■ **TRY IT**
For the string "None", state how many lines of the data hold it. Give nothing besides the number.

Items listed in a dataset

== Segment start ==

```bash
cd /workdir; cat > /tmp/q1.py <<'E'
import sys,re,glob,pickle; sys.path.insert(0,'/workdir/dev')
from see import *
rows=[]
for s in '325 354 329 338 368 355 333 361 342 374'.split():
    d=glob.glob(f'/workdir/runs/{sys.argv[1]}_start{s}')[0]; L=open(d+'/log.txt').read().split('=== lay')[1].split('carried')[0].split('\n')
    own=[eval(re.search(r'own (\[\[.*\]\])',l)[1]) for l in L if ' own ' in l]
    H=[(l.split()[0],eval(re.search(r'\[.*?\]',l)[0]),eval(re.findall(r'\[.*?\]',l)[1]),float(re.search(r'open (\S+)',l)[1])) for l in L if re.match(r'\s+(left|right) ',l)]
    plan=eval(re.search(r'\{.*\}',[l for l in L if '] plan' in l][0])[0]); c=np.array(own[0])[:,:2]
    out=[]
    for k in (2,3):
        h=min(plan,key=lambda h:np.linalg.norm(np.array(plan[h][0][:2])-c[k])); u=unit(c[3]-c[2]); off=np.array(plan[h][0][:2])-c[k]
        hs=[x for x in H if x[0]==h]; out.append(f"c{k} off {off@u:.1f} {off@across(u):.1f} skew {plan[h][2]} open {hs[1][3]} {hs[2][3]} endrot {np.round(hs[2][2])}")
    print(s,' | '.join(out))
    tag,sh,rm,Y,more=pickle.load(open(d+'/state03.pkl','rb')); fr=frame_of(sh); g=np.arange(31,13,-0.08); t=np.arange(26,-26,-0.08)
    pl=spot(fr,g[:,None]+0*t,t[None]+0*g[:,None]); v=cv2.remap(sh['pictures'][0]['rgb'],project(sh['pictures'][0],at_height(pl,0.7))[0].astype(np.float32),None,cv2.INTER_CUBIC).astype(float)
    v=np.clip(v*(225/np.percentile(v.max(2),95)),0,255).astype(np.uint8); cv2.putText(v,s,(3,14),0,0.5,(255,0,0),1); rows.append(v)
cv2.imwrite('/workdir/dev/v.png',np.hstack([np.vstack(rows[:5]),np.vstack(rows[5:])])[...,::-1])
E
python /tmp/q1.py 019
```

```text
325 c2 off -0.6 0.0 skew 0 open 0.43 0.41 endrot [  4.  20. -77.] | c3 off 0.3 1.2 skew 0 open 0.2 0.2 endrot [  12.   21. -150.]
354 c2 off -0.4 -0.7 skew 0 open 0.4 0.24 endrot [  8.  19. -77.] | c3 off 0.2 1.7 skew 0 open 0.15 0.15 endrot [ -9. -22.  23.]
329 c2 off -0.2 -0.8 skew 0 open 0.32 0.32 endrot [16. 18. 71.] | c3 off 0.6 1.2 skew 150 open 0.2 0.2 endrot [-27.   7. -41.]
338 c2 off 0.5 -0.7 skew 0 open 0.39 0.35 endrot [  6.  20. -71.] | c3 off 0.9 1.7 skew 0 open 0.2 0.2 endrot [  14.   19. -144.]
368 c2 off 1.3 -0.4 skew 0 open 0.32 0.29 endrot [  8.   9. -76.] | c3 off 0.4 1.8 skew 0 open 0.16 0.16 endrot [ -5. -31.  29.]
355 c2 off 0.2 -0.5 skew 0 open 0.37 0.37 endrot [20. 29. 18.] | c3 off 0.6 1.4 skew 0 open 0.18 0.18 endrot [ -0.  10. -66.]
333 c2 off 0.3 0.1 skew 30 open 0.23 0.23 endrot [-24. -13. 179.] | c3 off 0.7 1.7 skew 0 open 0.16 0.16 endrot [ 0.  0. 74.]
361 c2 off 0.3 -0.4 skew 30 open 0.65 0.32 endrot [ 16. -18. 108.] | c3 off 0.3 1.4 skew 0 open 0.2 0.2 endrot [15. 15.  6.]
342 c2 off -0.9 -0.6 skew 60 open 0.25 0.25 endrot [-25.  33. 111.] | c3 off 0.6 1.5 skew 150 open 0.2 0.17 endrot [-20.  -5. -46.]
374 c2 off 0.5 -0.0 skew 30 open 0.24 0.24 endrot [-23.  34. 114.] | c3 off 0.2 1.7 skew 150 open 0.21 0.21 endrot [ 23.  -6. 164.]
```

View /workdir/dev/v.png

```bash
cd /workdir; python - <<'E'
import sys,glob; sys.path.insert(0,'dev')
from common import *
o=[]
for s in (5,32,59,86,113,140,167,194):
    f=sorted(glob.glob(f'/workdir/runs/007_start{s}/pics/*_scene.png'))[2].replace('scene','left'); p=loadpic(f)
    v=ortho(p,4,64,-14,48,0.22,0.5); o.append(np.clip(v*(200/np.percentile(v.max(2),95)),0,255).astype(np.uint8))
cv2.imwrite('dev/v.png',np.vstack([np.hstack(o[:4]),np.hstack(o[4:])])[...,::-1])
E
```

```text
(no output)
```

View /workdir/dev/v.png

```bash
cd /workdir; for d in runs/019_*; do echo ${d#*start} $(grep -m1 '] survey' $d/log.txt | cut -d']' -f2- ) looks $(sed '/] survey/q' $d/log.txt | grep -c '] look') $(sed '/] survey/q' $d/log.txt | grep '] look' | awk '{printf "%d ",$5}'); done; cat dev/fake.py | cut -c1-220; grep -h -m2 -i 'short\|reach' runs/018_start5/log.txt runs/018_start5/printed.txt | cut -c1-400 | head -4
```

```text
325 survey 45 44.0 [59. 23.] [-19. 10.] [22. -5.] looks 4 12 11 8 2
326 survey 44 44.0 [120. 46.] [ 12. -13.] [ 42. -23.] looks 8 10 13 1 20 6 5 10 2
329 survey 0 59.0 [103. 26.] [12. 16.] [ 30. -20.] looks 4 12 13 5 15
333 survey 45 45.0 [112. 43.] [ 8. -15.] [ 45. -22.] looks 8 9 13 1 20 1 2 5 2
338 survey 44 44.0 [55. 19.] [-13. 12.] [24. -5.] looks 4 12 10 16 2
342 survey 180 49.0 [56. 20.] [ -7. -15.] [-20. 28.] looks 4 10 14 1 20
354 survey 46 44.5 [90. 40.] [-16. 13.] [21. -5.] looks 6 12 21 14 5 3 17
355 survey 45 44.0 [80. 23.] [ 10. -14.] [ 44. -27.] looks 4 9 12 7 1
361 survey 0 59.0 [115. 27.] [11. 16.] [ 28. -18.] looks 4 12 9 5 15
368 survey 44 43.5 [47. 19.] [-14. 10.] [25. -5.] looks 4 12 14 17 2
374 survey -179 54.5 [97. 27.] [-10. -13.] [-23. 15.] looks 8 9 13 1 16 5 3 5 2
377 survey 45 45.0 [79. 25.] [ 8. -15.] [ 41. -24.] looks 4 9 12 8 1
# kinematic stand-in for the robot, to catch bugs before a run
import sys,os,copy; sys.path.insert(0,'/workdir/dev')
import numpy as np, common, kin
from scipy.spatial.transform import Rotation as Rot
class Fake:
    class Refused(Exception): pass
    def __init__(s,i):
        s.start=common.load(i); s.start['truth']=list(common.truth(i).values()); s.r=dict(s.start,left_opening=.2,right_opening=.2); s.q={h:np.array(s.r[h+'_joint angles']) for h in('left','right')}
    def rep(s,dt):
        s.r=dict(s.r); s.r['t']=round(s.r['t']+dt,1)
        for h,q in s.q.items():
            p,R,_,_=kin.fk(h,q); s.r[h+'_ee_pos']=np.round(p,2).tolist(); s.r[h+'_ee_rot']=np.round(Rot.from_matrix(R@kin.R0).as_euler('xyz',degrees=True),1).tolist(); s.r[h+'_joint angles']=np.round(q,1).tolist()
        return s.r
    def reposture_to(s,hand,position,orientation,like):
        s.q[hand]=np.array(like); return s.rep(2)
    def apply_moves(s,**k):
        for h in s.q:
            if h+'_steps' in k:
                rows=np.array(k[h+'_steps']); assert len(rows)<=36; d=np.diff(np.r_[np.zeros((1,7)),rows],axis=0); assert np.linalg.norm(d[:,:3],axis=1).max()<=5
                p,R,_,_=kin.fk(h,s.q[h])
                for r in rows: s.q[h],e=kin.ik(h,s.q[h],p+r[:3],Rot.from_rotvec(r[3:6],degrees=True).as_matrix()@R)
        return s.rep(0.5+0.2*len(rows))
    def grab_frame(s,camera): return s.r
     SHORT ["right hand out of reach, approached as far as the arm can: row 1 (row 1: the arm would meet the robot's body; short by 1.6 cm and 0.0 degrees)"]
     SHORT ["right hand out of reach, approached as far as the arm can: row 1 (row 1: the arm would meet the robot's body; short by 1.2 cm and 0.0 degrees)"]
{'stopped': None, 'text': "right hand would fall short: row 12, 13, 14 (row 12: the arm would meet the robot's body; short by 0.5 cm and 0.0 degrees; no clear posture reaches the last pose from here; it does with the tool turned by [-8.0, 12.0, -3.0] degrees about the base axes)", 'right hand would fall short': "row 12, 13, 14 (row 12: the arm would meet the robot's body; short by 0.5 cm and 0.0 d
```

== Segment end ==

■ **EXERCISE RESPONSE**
2